When Steve Jobs unveiled the iPad in 2010, the device was initially ridiculed online. Catty observers suggested Jobs had run out of ideas and was just pitching six iPhones stuck together. But it was a pitch that resonated with both book and news publishers who, eager for new revenue streams in the digital age, quickly released iPad apps.
The mood changed in 2011 when Apple introduced new regulations which banned publishing apps from offering subscriptions or purchases that linked to external platforms. All purchases had to be processed through “in-app payment” (IAP) with Apple taking 30% of the revenue. Though publishers were infuriated with the new arrangement, most had little choice but to follow the Apple diktat.
Last month WeChat, the multi-function messaging service run by Chinese internet giant Tencent, faced a similar dilemma after Apple demanded that transactions made using WeChat’s “Tip” button be processed as an IAP, syphoning 30% of the amount to Apple. In a show of defiance, WeChat decided to simply remove the service rather than give Apple a cut.
The “Tip” function allows WeChat users to transfer money to authors of articles and developers of emojis as a reward for their creations. In the past this function has been tapped for charitable purposes, such as when one man managed to raise over Rmb2 million ($289,855) from WeChat users to support his sick daughter.
But on April 19 WeChat announced that it would be removing the Tip function from versions of the app that runs on iOS – blaming Apple’s “new regulations”. Initially the company suggested it would be replacing the “Tip” button with a QR code for users to send money in a similar way. Six hours later, it retracted this idea altogether.

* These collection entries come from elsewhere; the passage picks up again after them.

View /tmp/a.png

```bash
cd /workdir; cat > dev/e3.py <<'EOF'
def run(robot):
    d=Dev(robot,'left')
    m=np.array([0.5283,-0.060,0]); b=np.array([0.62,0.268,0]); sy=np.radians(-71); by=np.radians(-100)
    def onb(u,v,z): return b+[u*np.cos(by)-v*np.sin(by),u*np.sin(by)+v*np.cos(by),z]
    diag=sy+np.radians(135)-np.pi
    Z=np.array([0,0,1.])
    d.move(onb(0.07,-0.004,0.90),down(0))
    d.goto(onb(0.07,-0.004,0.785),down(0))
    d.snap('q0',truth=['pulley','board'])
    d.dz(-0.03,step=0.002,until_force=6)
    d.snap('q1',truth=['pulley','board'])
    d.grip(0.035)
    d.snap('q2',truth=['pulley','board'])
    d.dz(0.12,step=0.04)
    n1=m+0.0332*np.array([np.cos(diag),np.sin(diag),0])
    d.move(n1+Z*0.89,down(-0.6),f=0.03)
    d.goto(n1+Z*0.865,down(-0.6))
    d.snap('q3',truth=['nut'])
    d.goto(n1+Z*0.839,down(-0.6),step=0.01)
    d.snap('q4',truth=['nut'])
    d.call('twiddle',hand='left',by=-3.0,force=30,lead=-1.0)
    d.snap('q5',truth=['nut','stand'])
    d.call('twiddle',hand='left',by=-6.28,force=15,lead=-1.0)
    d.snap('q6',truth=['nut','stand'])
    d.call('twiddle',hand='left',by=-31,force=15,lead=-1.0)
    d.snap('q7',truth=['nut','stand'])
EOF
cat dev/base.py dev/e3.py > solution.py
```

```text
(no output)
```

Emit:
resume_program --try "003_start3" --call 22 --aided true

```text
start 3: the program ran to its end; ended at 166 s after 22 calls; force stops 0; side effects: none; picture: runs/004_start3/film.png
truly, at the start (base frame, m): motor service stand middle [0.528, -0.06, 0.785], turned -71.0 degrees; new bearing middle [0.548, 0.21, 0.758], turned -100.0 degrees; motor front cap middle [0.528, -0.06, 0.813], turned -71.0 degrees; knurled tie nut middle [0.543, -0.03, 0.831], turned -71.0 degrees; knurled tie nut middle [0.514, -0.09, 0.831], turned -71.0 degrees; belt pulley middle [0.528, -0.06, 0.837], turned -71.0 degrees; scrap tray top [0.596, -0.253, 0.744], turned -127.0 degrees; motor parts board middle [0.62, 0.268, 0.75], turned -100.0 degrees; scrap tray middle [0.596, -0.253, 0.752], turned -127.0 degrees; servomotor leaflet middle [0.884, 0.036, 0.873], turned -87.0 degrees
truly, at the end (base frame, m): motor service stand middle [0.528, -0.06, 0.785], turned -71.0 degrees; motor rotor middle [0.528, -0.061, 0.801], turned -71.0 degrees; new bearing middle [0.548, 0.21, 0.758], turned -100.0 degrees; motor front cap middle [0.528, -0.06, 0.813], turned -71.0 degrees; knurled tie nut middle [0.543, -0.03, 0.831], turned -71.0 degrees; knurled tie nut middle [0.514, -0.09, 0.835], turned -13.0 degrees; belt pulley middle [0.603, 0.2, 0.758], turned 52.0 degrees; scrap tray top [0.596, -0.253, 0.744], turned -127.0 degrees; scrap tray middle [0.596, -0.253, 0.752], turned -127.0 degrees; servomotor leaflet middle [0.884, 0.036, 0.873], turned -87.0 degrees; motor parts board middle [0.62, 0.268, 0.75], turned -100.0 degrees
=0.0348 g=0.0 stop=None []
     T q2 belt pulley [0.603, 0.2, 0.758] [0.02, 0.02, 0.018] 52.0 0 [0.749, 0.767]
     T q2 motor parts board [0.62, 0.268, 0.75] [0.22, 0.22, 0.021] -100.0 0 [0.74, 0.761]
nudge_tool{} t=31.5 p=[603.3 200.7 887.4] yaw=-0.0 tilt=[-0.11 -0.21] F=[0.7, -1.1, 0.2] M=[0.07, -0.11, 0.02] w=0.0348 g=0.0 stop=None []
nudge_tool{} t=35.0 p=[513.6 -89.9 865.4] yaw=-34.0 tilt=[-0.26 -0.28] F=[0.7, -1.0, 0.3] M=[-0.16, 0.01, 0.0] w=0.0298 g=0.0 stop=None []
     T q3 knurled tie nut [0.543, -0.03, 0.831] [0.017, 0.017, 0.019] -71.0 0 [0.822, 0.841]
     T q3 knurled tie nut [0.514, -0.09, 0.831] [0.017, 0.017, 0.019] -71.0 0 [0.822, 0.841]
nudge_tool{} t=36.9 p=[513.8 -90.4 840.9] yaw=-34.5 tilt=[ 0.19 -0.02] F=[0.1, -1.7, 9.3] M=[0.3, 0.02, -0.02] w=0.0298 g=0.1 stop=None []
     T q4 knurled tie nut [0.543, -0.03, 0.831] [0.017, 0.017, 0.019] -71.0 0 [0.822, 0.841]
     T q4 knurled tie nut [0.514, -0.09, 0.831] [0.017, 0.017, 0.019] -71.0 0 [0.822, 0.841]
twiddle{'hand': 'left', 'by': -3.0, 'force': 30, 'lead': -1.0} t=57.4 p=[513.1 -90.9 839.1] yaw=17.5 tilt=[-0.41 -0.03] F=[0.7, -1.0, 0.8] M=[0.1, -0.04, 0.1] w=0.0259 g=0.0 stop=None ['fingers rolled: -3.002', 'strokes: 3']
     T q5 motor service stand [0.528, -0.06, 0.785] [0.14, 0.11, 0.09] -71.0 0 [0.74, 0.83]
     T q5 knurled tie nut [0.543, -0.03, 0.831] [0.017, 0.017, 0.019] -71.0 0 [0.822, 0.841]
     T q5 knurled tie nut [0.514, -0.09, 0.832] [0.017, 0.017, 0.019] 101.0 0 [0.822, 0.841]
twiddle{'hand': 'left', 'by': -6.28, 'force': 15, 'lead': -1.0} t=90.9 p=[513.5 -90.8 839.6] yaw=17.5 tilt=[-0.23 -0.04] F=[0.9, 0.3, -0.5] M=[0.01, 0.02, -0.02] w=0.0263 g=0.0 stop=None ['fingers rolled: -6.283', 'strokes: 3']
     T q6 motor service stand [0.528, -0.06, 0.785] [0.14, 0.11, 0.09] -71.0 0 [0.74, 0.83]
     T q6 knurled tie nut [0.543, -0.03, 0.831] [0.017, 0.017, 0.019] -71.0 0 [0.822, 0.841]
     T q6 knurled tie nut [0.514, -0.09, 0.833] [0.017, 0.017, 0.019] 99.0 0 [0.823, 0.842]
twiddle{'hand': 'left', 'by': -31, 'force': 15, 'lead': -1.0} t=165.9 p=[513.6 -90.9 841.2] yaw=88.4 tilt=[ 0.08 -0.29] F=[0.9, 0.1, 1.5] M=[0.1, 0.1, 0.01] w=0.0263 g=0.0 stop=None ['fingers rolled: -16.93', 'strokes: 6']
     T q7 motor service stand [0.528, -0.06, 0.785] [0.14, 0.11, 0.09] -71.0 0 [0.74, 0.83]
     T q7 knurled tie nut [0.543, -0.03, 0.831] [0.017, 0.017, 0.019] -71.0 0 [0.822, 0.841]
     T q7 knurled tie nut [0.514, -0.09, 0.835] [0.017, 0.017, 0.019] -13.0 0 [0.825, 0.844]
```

According to Time Weekly, Apple responded to the spat by saying: “WeChat can also choose to use IAP to allow users to show appreciation to the accounts they like. Just as we offer this option to all other app developers, WeChat only needs to use IAP to continue [the Tip service].”
WeChat users with iPhones are angered. Lin Yu, a Beijing-based lawyer, told CBN he believes that Apple’s “despotic conditions” are violating China’s anti-trust laws, specifically those prohibiting “tied sales” and “attaching unreasonable conditions to transactions”.
Others said that the Tip function doesn’t violate Apple’s rules. The clause that Apple claims WeChat has breached prohibits apps from including “buttons, external links, or other calls to action that direct customers to purchasing mechanisms other than IAP”. WeChat’s supporters posture that Tips shouldn’t be categorised as a purchase, because the content can be viewed freely.
This is the second time this year that the most valuable tech firms from China and the US have locked horns. Tension between the duo first surfaced in January when WeChat launched an in-app feature allowing users to access third party services. This just about toed the line in which Apple prohibits apps – such as WeChat – from creating their own rival app stores (see WiC351).
WeChat’s latest show of strength could be a real challenge to Apple’s authority, as the iPhone’s share of China’s smartphone market dwindles (in its quarterly results announced this week, sales in China were down 14% year-on-year). WeChat, on the other hand, is tightening its grip: the platform recently surpassed Facebook in terms of daily usage worldwide, with over 800 million users spending an average of 66 minutes a day on the service.
Apple’s new rule on the Tip function is also said to be another effort to get people in China to use its ApplePay service, which has gained little traction in the world’s biggest mobile payment market. The Financial Times reported this week that Tencent is growing fast in this arena too. Its Weixin Pay service had upped its share of Chinese mobile payments to 37% by the last quarter of 2016 – at the expense of market leader AliPay’s reduced level of 54% (in the third quarter of 2015 the shares were 16% and 71% respectively). The FT also says that Weixin Pay is now usable at all 2,600 Starbucks in China – except the one on Alibaba’s Hangzhou campus.